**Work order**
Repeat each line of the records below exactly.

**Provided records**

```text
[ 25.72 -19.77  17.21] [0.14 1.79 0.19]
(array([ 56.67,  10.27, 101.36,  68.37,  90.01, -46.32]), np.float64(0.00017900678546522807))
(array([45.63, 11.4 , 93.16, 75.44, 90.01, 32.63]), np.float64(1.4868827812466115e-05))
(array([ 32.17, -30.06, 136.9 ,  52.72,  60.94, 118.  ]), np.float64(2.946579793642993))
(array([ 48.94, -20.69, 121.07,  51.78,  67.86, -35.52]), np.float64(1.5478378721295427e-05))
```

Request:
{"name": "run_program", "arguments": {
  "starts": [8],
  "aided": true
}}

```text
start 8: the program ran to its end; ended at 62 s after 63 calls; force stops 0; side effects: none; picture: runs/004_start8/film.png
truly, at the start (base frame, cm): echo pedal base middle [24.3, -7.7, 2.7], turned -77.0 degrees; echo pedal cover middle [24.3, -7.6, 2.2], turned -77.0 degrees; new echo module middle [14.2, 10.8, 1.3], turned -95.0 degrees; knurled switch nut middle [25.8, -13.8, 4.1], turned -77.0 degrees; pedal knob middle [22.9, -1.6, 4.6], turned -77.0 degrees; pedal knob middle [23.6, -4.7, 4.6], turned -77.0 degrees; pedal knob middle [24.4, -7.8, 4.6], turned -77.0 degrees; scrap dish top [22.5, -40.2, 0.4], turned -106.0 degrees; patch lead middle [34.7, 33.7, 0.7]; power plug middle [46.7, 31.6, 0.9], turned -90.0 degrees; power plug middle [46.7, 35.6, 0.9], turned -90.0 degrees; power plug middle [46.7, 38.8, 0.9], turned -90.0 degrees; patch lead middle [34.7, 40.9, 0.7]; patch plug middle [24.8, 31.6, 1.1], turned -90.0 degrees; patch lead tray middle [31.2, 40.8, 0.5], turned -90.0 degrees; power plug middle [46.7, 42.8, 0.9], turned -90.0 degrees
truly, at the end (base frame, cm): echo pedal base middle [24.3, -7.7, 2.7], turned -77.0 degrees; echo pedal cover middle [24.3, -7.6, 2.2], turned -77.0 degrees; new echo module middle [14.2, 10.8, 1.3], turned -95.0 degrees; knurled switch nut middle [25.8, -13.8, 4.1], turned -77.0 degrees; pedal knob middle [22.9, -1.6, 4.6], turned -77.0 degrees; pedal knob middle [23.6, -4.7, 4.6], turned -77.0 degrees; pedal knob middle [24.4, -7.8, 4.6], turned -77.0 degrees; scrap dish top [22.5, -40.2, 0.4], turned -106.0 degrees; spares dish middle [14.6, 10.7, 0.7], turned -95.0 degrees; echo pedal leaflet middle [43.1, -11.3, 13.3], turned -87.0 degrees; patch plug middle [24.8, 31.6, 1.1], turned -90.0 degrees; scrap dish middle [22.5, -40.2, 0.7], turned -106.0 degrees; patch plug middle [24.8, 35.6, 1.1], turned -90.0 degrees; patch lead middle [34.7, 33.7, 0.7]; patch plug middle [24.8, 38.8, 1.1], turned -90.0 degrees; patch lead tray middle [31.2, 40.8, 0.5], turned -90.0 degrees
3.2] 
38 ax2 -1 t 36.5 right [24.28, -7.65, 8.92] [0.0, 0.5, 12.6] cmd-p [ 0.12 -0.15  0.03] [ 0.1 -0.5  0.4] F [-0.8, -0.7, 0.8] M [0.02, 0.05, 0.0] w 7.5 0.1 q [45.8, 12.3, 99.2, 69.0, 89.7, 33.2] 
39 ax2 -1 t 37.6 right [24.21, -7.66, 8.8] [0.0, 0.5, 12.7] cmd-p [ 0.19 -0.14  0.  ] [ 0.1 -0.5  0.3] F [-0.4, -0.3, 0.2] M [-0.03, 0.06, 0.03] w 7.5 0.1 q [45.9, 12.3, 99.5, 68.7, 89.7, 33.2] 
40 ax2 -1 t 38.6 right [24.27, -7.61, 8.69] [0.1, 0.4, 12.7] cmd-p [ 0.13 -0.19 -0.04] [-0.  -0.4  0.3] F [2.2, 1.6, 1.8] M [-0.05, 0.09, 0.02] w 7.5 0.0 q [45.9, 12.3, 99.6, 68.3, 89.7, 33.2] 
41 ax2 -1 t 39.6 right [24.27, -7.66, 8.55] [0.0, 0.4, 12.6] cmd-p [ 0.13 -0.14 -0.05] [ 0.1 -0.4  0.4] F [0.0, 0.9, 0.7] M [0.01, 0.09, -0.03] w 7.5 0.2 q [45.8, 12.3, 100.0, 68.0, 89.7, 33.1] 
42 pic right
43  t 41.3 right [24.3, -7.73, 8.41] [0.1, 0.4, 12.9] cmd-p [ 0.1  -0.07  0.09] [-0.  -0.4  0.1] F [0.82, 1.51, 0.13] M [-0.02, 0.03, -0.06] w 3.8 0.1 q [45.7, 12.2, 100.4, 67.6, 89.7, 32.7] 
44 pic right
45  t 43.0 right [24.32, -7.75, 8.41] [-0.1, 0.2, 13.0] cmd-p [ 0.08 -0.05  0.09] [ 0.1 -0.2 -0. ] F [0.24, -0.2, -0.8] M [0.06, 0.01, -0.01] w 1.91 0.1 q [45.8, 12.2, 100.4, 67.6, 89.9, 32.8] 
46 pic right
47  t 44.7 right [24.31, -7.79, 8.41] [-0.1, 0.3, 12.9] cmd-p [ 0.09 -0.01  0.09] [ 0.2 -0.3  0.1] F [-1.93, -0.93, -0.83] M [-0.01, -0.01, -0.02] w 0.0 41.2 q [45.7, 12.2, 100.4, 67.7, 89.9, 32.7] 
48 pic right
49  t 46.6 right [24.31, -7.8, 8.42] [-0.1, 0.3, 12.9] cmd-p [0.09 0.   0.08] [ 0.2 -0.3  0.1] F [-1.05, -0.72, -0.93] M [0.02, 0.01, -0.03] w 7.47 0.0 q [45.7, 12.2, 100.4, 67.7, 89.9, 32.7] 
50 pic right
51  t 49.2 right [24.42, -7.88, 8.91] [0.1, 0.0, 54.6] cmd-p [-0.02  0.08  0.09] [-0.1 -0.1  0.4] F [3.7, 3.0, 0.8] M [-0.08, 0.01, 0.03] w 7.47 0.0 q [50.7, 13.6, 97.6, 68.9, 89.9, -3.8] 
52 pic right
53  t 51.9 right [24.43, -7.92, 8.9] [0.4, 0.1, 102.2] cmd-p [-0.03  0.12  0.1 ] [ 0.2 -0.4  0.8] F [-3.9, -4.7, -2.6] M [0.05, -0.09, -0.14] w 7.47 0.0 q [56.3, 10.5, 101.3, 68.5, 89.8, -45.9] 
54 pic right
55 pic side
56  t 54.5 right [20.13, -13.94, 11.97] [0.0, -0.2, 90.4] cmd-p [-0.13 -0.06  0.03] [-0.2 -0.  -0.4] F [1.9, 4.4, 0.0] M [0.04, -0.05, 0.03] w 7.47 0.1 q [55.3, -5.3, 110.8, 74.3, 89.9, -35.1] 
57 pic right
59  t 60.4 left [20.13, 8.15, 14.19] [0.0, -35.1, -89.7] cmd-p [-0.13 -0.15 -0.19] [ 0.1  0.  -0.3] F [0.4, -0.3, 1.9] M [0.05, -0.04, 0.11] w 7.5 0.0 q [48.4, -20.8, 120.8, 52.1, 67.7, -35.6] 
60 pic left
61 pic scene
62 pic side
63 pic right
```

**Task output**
```text
[ 25.72 -19.77  17.21] [0.14 1.79 0.19]
(array([ 56.67,  10.27, 101.36,  68.37,  90.01, -46.32]), np.float64(0.00017900678546522807))
(array([45.63, 11.4 , 93.16, 75.44, 90.01, 32.63]), np.float64(1.4868827812466115e-05))
(array([ 32.17, -30.06, 136.9 ,  52.72,  60.94, 118.  ]), np.float64(2.946579793642993))
(array([ 48.94, -20.69, 121.07,  51.78,  67.86, -35.52]), np.float64(1.5478378721295427e-05))
```

Request:
{"name": "run_program", "arguments": {
  "starts": [8],
  "aided": true
}}

```text
start 8: the program ran to its end; ended at 62 s after 63 calls; force stops 0; side effects: none; picture: runs/004_start8/film.png
truly, at the start (base frame, cm): echo pedal base middle [24.3, -7.7, 2.7], turned -77.0 degrees; echo pedal cover middle [24.3, -7.6, 2.2], turned -77.0 degrees; new echo module middle [14.2, 10.8, 1.3], turned -95.0 degrees; knurled switch nut middle [25.8, -13.8, 4.1], turned -77.0 degrees; pedal knob middle [22.9, -1.6, 4.6], turned -77.0 degrees; pedal knob middle [23.6, -4.7, 4.6], turned -77.0 degrees; pedal knob middle [24.4, -7.8, 4.6], turned -77.0 degrees; scrap dish top [22.5, -40.2, 0.4], turned -106.0 degrees; patch lead middle [34.7, 33.7, 0.7]; power plug middle [46.7, 31.6, 0.9], turned -90.0 degrees; power plug middle [46.7, 35.6, 0.9], turned -90.0 degrees; power plug middle [46.7, 38.8, 0.9], turned -90.0 degrees; patch lead middle [34.7, 40.9, 0.7]; patch plug middle [24.8, 31.6, 1.1], turned -90.0 degrees; patch lead tray middle [31.2, 40.8, 0.5], turned -90.0 degrees; power plug middle [46.7, 42.8, 0.9], turned -90.0 degrees
truly, at the end (base frame, cm): echo pedal base middle [24.3, -7.7, 2.7], turned -77.0 degrees; echo pedal cover middle [24.3, -7.6, 2.2], turned -77.0 degrees; new echo module middle [14.2, 10.8, 1.3], turned -95.0 degrees; knurled switch nut middle [25.8, -13.8, 4.1], turned -77.0 degrees; pedal knob middle [22.9, -1.6, 4.6], turned -77.0 degrees; pedal knob middle [23.6, -4.7, 4.6], turned -77.0 degrees; pedal knob middle [24.4, -7.8, 4.6], turned -77.0 degrees; scrap dish top [22.5, -40.2, 0.4], turned -106.0 degrees; spares dish middle [14.6, 10.7, 0.7], turned -95.0 degrees; echo pedal leaflet middle [43.1, -11.3, 13.3], turned -87.0 degrees; patch plug middle [24.8, 31.6, 1.1], turned -90.0 degrees; scrap dish middle [22.5, -40.2, 0.7], turned -106.0 degrees; patch plug middle [24.8, 35.6, 1.1], turned -90.0 degrees; patch lead middle [34.7, 33.7, 0.7]; patch plug middle [24.8, 38.8, 1.1], turned -90.0 degrees; patch lead tray middle [31.2, 40.8, 0.5], turned -90.0 degrees
3.2] 
38 ax2 -1 t 36.5 right [24.28, -7.65, 8.92] [0.0, 0.5, 12.6] cmd-p [ 0.12 -0.15  0.03] [ 0.1 -0.5  0.4] F [-0.8, -0.7, 0.8] M [0.02, 0.05, 0.0] w 7.5 0.1 q [45.8, 12.3, 99.2, 69.0, 89.7, 33.2] 
39 ax2 -1 t 37.6 right [24.21, -7.66, 8.8] [0.0, 0.5, 12.7] cmd-p [ 0.19 -0.14  0.  ] [ 0.1 -0.5  0.3] F [-0.4, -0.3, 0.2] M [-0.03, 0.06, 0.03] w 7.5 0.1 q [45.9, 12.3, 99.5, 68.7, 89.7, 33.2] 
40 ax2 -1 t 38.6 right [24.27, -7.61, 8.69] [0.1, 0.4, 12.7] cmd-p [ 0.13 -0.19 -0.04] [-0.  -0.4  0.3] F [2.2, 1.6, 1.8] M [-0.05, 0.09, 0.02] w 7.5 0.0 q [45.9, 12.3, 99.6, 68.3, 89.7, 33.2] 
41 ax2 -1 t 39.6 right [24.27, -7.66, 8.55] [0.0, 0.4, 12.6] cmd-p [ 0.13 -0.14 -0.05] [ 0.1 -0.4  0.4] F [0.0, 0.9, 0.7] M [0.01, 0.09, -0.03] w 7.5 0.2 q [45.8, 12.3, 100.0, 68.0, 89.7, 33.1] 
42 pic right
43  t 41.3 right [24.3, -7.73, 8.41] [0.1, 0.4, 12.9] cmd-p [ 0.1  -0.07  0.09] [-0.  -0.4  0.1] F [0.82, 1.51, 0.13] M [-0.02, 0.03, -0.06] w 3.8 0.1 q [45.7, 12.2, 100.4, 67.6, 89.7, 32.7] 
44 pic right
45  t 43.0 right [24.32, -7.75, 8.41] [-0.1, 0.2, 13.0] cmd-p [ 0.08 -0.05  0.09] [ 0.1 -0.2 -0. ] F [0.24, -0.2, -0.8] M [0.06, 0.01, -0.01] w 1.91 0.1 q [45.8, 12.2, 100.4, 67.6, 89.9, 32.8] 
46 pic right
47  t 44.7 right [24.31, -7.79, 8.41] [-0.1, 0.3, 12.9] cmd-p [ 0.09 -0.01  0.09] [ 0.2 -0.3  0.1] F [-1.93, -0.93, -0.83] M [-0.01, -0.01, -0.02] w 0.0 41.2 q [45.7, 12.2, 100.4, 67.7, 89.9, 32.7] 
48 pic right
49  t 46.6 right [24.31, -7.8, 8.42] [-0.1, 0.3, 12.9] cmd-p [0.09 0.   0.08] [ 0.2 -0.3  0.1] F [-1.05, -0.72, -0.93] M [0.02, 0.01, -0.03] w 7.47 0.0 q [45.7, 12.2, 100.4, 67.7, 89.9, 32.7] 
50 pic right
51  t 49.2 right [24.42, -7.88, 8.91] [0.1, 0.0, 54.6] cmd-p [-0.02  0.08  0.09] [-0.1 -0.1  0.4] F [3.7, 3.0, 0.8] M [-0.08, 0.01, 0.03] w 7.47 0.0 q [50.7, 13.6, 97.6, 68.9, 89.9, -3.8] 
52 pic right
53  t 51.9 right [24.43, -7.92, 8.9] [0.4, 0.1, 102.2] cmd-p [-0.03  0.12  0.1 ] [ 0.2 -0.4  0.8] F [-3.9, -4.7, -2.6] M [0.05, -0.09, -0.14] w 7.47 0.0 q [56.3, 10.5, 101.3, 68.5, 89.8, -45.9] 
54 pic right
55 pic side
56  t 54.5 right [20.13, -13.94, 11.97] [0.0, -0.2, 90.4] cmd-p [-0.13 -0.06  0.03] [-0.2 -0.  -0.4] F [1.9, 4.4, 0.0] M [0.04, -0.05, 0.03] w 7.47 0.1 q [55.3, -5.3, 110.8, 74.3, 89.9, -35.1] 
57 pic right
59  t 60.4 left [20.13, 8.15, 14.19] [0.0, -35.1, -89.7] cmd-p [-0.13 -0.15 -0.19] [ 0.1  0.  -0.3] F [0.4, -0.3, 1.9] M [0.05, -0.04, 0.11] w 7.5 0.0 q [48.4, -20.8, 120.8, 52.1, 67.7, -35.6] 
60 pic left
61 pic scene
62 pic side
63 pic right
```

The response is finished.